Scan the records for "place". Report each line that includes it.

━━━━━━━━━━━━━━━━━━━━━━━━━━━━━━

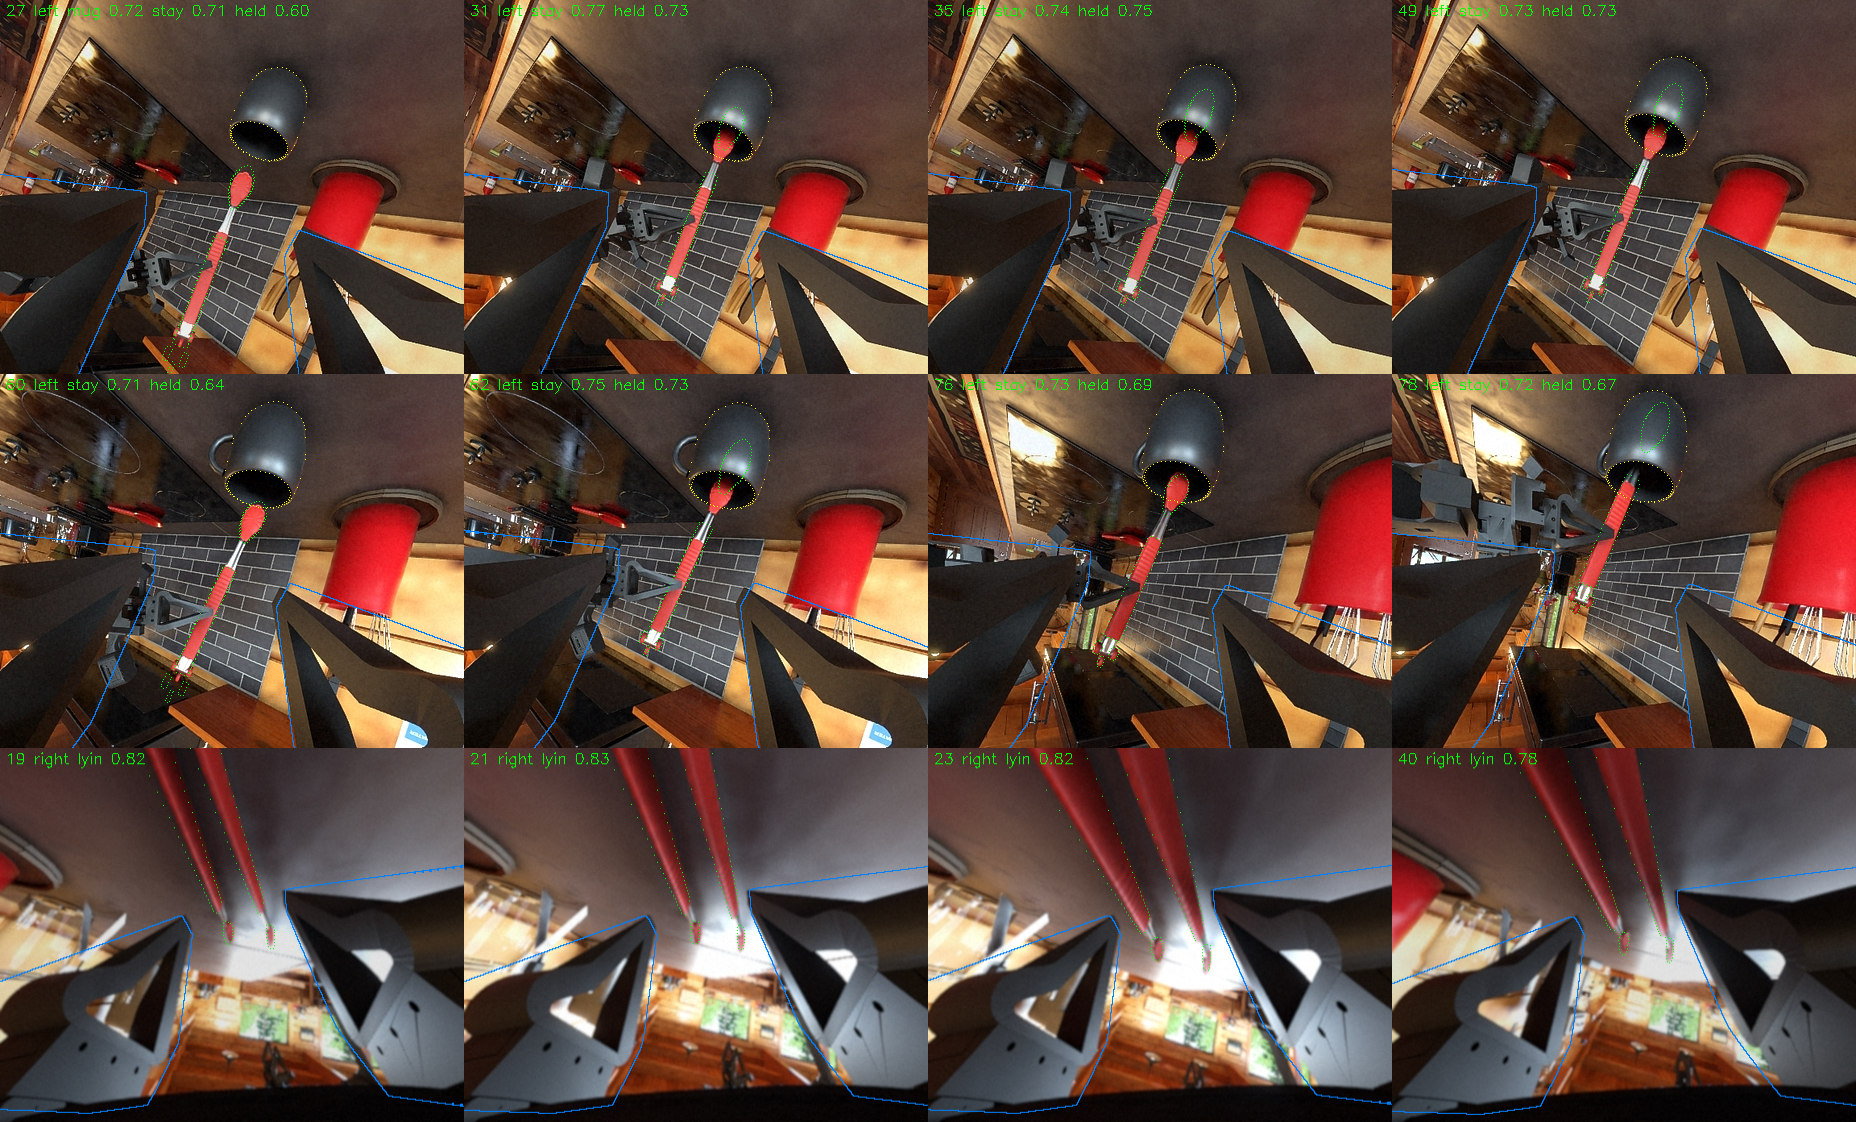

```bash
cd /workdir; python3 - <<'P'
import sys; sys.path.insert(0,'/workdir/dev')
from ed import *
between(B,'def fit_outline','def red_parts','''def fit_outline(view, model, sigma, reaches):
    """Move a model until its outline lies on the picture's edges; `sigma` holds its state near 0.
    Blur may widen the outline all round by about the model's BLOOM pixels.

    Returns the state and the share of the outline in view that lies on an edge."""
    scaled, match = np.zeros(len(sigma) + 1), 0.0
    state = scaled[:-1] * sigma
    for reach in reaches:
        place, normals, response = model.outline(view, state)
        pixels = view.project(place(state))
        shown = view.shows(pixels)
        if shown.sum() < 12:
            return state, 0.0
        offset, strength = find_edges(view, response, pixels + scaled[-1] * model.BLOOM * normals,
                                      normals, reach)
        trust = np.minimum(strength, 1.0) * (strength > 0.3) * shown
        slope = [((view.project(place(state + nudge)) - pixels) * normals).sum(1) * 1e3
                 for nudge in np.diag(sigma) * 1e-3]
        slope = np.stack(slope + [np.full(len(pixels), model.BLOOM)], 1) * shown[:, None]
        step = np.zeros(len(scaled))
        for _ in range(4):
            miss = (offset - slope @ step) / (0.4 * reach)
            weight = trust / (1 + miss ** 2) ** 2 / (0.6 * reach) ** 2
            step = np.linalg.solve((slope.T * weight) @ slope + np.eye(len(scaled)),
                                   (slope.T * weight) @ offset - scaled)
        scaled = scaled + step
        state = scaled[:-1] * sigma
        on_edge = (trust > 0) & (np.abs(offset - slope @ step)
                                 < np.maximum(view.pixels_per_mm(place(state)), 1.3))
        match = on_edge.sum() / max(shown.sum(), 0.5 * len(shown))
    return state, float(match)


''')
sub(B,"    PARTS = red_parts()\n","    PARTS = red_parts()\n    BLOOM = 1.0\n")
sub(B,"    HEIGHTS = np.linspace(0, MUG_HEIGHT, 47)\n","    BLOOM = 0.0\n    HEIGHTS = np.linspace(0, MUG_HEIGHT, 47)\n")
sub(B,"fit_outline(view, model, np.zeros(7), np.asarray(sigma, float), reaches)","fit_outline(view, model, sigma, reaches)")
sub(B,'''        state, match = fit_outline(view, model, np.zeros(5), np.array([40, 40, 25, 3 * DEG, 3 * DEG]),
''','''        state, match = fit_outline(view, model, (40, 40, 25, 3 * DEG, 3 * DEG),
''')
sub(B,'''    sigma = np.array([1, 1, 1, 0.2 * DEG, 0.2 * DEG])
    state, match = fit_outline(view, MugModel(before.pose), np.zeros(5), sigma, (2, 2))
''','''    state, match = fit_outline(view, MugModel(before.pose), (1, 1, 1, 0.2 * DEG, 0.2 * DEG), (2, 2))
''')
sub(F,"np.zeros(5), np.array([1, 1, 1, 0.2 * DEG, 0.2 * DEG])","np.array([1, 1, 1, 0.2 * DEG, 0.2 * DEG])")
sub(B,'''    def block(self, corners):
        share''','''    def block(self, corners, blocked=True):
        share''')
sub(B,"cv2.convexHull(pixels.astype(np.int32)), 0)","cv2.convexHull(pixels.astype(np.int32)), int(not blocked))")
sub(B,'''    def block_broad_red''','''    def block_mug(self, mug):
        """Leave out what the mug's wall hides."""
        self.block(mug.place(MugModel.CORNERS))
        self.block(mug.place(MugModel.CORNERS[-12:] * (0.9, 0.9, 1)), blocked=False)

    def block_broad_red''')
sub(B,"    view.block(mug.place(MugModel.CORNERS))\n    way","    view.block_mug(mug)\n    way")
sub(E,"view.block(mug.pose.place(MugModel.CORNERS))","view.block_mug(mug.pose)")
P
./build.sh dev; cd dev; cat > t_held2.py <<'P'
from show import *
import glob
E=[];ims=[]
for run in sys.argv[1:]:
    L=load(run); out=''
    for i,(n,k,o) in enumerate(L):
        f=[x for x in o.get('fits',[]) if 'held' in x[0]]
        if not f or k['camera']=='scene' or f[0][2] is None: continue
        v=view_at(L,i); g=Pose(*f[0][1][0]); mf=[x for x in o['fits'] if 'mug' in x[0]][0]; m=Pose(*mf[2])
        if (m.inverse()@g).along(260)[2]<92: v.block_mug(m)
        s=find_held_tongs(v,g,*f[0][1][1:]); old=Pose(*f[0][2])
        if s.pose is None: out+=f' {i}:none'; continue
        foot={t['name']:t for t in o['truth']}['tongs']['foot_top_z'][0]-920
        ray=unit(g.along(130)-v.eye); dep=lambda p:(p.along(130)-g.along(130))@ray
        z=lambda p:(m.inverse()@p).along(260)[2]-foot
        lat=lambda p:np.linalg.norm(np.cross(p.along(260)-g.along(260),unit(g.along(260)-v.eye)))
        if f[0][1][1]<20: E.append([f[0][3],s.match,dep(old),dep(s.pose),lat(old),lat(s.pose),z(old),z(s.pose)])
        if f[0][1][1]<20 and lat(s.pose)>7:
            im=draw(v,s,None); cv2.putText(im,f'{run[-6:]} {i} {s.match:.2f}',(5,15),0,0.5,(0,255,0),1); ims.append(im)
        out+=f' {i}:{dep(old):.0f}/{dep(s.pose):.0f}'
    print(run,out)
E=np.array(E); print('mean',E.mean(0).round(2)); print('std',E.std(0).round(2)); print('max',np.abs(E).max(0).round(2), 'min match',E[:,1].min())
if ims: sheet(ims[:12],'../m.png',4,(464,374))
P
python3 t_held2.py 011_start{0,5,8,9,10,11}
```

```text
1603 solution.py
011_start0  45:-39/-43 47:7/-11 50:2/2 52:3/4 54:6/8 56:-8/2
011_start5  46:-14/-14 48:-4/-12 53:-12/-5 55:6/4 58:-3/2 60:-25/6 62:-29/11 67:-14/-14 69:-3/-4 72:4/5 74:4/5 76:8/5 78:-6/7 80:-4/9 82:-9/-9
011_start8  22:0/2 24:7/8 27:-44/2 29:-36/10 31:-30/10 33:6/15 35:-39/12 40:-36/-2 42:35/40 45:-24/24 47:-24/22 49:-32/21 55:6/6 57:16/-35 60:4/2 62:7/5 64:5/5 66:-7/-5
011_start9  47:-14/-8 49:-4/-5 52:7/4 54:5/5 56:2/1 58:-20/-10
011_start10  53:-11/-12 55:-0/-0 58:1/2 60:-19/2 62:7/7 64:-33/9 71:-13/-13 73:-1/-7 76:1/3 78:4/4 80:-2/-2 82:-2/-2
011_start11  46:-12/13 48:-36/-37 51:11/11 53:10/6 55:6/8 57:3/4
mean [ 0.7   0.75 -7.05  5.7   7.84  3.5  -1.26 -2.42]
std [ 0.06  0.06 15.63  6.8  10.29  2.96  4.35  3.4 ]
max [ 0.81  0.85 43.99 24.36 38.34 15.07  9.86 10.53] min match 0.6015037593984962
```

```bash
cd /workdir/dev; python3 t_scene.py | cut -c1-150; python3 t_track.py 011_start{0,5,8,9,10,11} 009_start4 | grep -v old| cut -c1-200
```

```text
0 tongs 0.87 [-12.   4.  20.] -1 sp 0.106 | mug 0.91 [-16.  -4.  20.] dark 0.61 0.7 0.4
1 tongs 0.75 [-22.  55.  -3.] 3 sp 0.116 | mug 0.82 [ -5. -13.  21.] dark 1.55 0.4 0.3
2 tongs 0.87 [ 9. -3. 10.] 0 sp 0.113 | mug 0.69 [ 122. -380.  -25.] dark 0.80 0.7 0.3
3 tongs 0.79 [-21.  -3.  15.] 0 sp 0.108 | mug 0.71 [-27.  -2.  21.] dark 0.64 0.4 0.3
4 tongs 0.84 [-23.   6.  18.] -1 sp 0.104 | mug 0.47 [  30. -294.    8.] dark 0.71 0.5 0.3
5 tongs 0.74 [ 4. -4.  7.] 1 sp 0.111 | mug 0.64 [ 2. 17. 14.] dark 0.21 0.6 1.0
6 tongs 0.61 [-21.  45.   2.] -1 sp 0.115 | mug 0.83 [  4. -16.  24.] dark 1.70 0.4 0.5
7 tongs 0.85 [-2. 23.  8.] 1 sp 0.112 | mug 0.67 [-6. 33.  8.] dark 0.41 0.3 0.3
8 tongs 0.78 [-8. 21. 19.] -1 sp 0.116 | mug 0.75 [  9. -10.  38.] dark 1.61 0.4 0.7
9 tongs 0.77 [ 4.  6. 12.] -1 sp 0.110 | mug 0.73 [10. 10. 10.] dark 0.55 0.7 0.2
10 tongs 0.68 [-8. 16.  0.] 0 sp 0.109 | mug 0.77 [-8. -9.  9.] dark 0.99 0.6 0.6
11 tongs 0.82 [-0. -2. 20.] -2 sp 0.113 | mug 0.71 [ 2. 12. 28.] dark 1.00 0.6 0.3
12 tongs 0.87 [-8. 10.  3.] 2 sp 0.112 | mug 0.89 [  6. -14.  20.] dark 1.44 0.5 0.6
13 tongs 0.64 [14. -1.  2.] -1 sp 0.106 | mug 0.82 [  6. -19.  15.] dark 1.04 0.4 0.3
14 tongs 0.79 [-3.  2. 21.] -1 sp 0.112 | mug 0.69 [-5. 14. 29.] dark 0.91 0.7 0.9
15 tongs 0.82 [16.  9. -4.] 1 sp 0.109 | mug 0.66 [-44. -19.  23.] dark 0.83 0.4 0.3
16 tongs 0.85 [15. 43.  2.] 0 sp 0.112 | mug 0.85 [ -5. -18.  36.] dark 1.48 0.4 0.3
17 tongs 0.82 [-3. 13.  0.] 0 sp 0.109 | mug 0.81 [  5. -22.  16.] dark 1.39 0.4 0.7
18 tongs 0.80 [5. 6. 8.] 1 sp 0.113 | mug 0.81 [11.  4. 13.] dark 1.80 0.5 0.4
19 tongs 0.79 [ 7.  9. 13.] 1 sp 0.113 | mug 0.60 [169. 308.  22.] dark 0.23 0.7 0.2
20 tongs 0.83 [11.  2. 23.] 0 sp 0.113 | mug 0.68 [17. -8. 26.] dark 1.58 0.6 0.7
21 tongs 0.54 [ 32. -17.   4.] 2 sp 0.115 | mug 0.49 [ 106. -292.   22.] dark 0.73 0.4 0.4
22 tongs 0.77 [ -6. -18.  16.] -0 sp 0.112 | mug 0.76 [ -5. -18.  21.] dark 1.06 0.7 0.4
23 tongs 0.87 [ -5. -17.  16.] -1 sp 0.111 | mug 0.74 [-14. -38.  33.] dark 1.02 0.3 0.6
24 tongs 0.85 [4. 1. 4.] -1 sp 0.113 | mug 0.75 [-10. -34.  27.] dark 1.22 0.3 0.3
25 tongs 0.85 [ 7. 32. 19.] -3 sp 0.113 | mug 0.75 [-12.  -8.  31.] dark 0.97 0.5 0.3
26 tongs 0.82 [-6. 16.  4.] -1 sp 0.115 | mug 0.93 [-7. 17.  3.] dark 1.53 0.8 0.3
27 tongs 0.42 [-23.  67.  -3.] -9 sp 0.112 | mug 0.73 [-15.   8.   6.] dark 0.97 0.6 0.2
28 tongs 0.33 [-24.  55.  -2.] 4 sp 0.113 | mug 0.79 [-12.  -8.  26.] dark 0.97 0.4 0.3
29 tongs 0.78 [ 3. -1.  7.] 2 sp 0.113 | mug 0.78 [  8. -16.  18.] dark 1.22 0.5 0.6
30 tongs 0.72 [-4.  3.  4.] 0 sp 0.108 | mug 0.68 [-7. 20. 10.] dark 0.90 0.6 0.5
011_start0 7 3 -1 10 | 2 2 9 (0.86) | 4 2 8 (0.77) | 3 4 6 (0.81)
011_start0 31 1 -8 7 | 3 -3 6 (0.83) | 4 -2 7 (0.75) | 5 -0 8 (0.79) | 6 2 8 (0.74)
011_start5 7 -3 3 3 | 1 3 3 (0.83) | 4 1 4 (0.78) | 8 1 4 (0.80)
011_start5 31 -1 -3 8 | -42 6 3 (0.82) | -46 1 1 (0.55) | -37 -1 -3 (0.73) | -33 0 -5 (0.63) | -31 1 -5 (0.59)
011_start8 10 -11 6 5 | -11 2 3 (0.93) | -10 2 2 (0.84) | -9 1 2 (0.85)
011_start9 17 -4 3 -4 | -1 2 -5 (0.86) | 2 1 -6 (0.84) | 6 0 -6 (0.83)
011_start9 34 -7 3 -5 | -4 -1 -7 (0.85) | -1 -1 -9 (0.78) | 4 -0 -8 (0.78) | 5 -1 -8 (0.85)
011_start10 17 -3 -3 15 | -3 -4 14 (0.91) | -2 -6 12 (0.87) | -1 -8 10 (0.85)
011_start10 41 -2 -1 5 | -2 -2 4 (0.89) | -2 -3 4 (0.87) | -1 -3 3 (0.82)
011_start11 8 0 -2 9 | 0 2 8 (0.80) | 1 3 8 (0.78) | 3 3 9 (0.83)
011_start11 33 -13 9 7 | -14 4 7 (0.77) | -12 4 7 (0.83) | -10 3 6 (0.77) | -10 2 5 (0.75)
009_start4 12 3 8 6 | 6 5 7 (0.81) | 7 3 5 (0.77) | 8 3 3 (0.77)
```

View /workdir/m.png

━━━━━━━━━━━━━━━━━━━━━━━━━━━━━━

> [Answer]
        place, normals, response = model.outline(view, state)
        pixels = view.project(place(state))
        slope = [((view.project(place(state + nudge)) - pixels) * normals).sum(1) * 1e3
                                 < np.maximum(view.pixels_per_mm(place(state)), 1.3))
        self.block(mug.place(MugModel.CORNERS))
        self.block(mug.place(MugModel.CORNERS[-12:] * (0.9, 0.9, 1)), blocked=False)
sub(B,"    view.block(mug.place(MugModel.CORNERS))\n    way","    view.block_mug(mug)\n    way")
sub(E,"view.block(mug.pose.place(MugModel.CORNERS))","view.block_mug(mug.pose)")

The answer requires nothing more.